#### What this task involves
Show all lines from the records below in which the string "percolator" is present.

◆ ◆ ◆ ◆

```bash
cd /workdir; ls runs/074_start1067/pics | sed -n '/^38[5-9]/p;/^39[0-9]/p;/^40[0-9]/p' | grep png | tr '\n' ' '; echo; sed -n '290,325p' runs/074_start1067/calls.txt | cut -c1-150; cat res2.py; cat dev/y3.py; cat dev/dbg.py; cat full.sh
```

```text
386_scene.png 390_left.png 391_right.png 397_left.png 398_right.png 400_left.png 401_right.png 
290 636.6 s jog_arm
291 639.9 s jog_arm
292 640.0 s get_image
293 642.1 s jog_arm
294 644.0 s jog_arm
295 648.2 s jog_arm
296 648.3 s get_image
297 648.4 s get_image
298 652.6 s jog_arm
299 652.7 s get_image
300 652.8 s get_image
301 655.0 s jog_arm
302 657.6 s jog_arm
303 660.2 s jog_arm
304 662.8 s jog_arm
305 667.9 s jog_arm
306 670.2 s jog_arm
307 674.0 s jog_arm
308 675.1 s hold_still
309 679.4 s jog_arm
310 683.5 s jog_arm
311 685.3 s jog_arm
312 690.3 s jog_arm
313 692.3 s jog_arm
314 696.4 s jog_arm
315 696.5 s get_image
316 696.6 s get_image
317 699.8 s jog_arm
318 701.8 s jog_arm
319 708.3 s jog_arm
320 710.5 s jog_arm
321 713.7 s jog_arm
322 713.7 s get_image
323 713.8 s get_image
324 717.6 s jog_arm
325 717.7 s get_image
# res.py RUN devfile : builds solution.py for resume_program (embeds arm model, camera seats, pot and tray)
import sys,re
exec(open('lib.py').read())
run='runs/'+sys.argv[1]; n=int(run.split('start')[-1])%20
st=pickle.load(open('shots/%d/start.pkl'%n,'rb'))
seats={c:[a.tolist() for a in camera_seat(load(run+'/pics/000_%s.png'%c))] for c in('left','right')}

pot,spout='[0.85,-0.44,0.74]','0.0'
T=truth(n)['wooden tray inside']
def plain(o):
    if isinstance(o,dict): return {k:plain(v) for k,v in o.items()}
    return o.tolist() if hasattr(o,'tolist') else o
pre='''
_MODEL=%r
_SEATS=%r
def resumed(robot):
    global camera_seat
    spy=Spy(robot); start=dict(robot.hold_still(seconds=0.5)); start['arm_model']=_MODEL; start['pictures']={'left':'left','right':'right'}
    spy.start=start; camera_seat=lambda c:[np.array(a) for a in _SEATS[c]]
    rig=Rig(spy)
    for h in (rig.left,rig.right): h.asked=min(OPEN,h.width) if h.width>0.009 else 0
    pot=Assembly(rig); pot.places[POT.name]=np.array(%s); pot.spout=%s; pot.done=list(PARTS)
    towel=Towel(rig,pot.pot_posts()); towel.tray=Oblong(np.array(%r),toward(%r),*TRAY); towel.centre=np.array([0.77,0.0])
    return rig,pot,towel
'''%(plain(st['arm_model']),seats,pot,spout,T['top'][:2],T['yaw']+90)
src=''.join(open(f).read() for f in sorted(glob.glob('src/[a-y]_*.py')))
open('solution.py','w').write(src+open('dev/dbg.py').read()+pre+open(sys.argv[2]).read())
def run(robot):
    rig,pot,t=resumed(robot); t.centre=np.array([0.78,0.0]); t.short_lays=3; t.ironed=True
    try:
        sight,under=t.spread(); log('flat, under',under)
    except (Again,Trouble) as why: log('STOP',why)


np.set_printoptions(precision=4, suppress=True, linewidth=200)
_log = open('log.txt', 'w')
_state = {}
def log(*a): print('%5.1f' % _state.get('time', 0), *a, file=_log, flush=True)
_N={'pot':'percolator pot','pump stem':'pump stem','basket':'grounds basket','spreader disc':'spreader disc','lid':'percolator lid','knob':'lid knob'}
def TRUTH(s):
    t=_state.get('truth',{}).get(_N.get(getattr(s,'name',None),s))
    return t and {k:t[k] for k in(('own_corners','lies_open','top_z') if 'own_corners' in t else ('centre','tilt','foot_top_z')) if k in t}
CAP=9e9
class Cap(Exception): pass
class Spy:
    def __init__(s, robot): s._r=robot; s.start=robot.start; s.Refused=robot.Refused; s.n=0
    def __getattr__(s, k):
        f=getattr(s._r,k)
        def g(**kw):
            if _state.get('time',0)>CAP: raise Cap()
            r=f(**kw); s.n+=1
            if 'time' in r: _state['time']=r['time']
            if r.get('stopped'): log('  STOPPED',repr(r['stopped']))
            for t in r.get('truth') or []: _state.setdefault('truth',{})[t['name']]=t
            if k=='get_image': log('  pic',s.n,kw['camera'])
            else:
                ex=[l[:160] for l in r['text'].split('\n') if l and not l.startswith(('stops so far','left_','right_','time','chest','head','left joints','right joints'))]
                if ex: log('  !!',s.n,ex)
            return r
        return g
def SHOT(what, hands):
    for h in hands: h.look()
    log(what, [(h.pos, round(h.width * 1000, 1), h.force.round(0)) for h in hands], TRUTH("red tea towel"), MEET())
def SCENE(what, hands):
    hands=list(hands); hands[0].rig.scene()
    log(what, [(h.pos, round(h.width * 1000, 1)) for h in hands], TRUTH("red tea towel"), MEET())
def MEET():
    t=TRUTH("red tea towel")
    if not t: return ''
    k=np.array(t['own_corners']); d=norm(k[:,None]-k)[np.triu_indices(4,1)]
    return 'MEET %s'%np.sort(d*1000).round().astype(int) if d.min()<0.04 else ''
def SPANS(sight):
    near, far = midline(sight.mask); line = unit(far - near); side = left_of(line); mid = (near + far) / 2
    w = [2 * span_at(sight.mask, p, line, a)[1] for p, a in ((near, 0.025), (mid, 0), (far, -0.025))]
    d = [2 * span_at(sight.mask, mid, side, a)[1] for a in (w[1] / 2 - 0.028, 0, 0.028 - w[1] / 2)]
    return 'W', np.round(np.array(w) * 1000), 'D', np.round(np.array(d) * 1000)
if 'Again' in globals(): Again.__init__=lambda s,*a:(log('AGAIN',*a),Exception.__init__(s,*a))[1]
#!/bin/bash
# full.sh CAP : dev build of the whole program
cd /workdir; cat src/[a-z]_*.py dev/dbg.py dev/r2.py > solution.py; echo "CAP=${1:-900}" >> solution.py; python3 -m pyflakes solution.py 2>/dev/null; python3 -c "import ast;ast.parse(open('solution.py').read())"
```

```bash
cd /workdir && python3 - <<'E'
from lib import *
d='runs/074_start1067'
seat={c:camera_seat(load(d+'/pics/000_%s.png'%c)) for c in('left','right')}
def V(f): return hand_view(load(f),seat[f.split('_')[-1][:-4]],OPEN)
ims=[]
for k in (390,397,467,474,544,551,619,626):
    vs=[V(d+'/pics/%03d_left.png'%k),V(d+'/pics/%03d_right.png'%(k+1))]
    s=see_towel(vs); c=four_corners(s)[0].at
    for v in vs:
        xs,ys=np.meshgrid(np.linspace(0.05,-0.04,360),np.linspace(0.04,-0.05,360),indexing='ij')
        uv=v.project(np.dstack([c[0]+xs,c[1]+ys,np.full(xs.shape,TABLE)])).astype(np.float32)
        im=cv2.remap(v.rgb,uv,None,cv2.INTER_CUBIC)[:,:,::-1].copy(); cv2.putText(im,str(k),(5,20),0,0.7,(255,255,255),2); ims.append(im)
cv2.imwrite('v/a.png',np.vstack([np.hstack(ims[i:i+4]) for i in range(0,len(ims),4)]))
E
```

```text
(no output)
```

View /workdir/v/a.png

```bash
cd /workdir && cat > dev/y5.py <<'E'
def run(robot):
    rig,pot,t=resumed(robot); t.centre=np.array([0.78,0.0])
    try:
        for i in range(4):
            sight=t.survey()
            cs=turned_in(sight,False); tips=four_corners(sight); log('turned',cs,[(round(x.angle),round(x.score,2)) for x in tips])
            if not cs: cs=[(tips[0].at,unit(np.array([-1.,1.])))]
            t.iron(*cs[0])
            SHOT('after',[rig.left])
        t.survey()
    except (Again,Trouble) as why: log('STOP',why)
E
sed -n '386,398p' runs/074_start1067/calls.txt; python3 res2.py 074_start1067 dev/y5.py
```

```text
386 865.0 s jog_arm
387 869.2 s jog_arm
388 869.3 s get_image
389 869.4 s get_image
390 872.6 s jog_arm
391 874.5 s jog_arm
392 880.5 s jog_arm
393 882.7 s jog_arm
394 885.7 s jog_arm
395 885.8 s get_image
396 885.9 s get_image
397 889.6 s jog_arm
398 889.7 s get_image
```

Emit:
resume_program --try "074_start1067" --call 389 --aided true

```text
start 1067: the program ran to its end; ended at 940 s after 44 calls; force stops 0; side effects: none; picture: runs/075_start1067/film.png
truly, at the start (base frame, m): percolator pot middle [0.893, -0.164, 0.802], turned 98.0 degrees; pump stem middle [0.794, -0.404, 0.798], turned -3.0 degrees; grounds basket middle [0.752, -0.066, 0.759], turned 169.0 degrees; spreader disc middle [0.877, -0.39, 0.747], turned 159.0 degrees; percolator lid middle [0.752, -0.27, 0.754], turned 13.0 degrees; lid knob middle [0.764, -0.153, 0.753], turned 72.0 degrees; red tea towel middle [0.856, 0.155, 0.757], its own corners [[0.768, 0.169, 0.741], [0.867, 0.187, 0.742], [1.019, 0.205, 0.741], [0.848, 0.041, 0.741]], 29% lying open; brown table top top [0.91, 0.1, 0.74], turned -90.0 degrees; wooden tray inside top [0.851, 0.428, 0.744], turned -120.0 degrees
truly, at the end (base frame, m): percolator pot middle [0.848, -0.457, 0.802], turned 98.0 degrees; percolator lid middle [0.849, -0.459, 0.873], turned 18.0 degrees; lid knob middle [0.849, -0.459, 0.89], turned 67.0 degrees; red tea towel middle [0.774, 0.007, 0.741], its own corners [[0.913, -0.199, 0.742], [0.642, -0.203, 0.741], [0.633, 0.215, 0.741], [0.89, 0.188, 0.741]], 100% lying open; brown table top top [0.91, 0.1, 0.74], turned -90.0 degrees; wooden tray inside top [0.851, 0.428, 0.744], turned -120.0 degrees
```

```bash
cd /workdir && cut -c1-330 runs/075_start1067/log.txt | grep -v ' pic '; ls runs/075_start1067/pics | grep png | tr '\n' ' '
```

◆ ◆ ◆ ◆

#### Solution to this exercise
_N={'pot':'percolator pot','pump stem':'pump stem','basket':'grounds basket','spreader disc':'spreader disc','lid':'percolator lid','knob':'lid knob'}
truly, at the start (base frame, m): percolator pot middle [0.893, -0.164, 0.802], turned 98.0 degrees; pump stem middle [0.794, -0.404, 0.798], turned -3.0 degrees; grounds basket middle [0.752, -0.066, 0.759], turned 169.0 degrees; spreader disc middle [0.877, -0.39, 0.747], turned 159.0 degrees; percolator lid middle [0.752, -0.27, 0.754], turned 13.0 degrees; lid knob middle [0.764, -0.153, 0.753], turned 72.0 degrees; red tea towel middle [0.856, 0.155, 0.757], its own corners [[0.768, 0.169, 0.741], [0.867, 0.187, 0.742], [1.019, 0.205, 0.741], [0.848, 0.041, 0.741]], 29% lying open; brown table top top [0.91, 0.1, 0.74], turned -90.0 degrees; wooden tray inside top [0.851, 0.428, 0.744], turned -120.0 degrees
truly, at the end (base frame, m): percolator pot middle [0.848, -0.457, 0.802], turned 98.0 degrees; percolator lid middle [0.849, -0.459, 0.873], turned 18.0 degrees; lid knob middle [0.849, -0.459, 0.89], turned 67.0 degrees; red tea towel middle [0.774, 0.007, 0.741], its own corners [[0.913, -0.199, 0.742], [0.642, -0.203, 0.741], [0.633, 0.215, 0.741], [0.89, 0.188, 0.741]], 100% lying open; brown table top top [0.91, 0.1, 0.74], turned -90.0 degrees; wooden tray inside top [0.851, 0.428, 0.744], turned -120.0 degrees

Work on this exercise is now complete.